The climax of it all being, naturally, the Battle of Waterloo, which Dwyer dresses in suitable flash and thunder but shifts just slightly (and very enjoyably, especially considering how often Bonaparte biographers simply present the flash and thunder and sit back with smiling pride) into the subjunctive, bringing things back persistently to the man who brought it all about - and along the way raising some fascinating what-if scenarios of the type that obsessed Bonaparte's lieutenants in their memoirs:
The astonishing thing about Waterloo is not so much that Napoleon lost the battle as his reaction to it. In all, 55,000-60,000 men were killed and wounded during that day in the space of a few square kilometres, along with 10,000 horses. But Napoleon still retained control over about 117,000 men in the north, yet he did not attempt to rally his troops, nor continue the fight and bring the battle to the enemy at another point. Blucher and Wellington did not co-ordinate their advance on France, so it is more than possible that, had Napoleon rallied his troops, he could have inflicted defeats on both armies separately in order to be in a stronger position to negotiate.

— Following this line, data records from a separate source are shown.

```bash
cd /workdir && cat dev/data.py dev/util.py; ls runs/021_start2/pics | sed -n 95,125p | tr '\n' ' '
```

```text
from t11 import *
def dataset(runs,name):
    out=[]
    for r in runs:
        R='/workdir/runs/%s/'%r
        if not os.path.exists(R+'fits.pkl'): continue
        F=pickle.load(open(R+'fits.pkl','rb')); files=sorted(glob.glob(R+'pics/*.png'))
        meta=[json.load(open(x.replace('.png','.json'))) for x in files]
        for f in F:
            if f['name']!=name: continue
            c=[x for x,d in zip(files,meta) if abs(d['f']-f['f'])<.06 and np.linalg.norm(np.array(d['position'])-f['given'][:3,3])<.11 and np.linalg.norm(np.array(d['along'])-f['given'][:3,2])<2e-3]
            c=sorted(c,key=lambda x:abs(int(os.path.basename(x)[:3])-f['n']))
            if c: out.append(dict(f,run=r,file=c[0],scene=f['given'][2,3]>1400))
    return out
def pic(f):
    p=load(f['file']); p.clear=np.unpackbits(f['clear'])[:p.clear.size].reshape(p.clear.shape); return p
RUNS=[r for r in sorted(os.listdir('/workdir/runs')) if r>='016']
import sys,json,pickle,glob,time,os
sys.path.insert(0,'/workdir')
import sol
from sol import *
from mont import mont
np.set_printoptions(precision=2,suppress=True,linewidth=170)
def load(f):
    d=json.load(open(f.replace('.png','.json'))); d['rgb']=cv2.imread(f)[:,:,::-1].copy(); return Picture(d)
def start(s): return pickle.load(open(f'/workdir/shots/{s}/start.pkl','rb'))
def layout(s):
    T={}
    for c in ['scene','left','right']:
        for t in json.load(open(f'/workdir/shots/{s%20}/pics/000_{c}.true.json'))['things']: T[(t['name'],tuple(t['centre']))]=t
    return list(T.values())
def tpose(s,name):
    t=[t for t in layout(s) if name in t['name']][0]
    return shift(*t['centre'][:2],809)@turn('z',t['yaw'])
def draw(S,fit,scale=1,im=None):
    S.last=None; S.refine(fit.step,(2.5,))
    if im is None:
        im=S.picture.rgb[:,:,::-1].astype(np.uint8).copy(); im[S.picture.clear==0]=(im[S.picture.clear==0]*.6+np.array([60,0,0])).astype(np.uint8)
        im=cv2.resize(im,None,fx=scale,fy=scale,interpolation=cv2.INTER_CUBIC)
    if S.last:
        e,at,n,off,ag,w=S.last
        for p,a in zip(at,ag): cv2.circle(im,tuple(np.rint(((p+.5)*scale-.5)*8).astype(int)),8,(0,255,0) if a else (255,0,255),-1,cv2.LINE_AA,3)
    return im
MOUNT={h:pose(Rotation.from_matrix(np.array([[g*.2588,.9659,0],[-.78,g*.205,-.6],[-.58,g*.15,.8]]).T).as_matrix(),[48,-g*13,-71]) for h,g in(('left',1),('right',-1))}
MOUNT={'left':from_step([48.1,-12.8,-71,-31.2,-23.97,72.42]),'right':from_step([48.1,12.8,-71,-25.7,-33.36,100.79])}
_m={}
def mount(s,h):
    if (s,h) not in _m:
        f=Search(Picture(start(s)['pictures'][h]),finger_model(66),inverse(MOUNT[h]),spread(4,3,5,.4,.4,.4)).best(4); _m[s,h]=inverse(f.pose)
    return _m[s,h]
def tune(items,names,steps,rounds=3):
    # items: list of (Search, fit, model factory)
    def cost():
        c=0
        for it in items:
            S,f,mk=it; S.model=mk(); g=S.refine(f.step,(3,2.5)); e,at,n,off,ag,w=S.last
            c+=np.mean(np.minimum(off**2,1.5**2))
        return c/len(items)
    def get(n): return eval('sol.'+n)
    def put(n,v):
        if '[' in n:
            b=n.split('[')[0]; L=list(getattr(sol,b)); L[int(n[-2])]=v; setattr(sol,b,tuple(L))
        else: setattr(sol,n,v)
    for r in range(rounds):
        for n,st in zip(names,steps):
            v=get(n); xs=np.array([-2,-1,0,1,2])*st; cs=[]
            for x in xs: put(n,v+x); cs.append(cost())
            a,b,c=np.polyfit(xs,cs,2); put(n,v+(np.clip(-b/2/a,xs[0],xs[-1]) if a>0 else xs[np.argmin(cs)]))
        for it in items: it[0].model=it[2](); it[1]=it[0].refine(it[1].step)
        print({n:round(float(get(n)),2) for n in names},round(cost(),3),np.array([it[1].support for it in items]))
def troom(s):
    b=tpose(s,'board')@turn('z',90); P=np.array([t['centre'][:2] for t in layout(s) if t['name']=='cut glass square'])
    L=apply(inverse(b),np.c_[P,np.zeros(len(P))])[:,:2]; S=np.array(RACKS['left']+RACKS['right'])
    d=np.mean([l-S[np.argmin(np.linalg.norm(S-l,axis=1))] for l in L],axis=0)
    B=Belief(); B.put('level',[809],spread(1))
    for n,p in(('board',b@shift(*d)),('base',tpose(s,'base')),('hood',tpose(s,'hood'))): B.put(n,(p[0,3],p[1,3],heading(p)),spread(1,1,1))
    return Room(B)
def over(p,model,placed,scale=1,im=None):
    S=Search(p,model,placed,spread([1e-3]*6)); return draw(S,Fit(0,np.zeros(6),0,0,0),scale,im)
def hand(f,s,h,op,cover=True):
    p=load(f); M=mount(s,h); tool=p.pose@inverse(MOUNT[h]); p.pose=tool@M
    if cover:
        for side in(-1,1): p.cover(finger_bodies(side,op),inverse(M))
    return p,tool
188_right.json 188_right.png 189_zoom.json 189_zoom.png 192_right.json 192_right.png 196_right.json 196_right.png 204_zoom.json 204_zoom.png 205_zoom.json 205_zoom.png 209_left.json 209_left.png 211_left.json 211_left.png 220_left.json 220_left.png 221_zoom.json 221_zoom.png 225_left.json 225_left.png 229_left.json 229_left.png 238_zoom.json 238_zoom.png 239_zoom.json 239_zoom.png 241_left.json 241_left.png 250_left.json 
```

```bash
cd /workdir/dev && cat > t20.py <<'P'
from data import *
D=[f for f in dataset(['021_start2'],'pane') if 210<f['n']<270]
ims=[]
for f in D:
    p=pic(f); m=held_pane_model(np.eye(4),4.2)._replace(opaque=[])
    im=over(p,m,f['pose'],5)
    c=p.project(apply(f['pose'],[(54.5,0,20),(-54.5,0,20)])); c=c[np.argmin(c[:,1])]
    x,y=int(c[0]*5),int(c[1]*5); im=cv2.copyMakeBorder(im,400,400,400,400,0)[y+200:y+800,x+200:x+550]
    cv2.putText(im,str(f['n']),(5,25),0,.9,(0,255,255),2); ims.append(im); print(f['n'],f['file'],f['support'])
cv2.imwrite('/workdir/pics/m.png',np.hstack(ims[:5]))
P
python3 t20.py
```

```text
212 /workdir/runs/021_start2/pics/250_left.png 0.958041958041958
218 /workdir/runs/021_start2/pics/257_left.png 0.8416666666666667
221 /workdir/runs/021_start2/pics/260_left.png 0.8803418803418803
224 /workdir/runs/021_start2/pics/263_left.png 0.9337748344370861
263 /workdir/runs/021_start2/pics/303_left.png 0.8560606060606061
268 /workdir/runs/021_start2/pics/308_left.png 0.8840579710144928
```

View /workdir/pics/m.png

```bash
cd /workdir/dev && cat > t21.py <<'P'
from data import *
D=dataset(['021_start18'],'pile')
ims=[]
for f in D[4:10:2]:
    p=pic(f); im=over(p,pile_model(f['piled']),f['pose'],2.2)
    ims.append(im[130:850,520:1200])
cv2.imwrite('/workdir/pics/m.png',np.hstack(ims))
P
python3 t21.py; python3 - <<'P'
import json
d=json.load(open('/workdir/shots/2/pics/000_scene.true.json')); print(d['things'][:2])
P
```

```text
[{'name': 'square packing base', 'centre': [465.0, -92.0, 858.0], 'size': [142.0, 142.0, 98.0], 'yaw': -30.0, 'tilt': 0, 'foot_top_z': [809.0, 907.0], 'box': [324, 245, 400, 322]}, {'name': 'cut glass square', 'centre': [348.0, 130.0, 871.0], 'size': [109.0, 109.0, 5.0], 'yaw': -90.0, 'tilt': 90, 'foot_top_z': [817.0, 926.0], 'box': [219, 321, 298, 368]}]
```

"Even if Napoleon had carried the day," Dwyer calmly and convincingly asserts, "it would not have made the slightest difference to his fate." That fate is rancorous final exile on the other side of the world while Europe tried to pull itself together after the chaos his megalomania had unleashed upon it, and Dwyer chronicles that chaos with verve and scrupulous care. Citizen Emperor on its own merits is a towering achievement, and in combination with its earlier volume it forms a biography of Napoleon Bonaparte that's unlikely to be bettered. The enormous work as a whole can't be recommended strongly enough.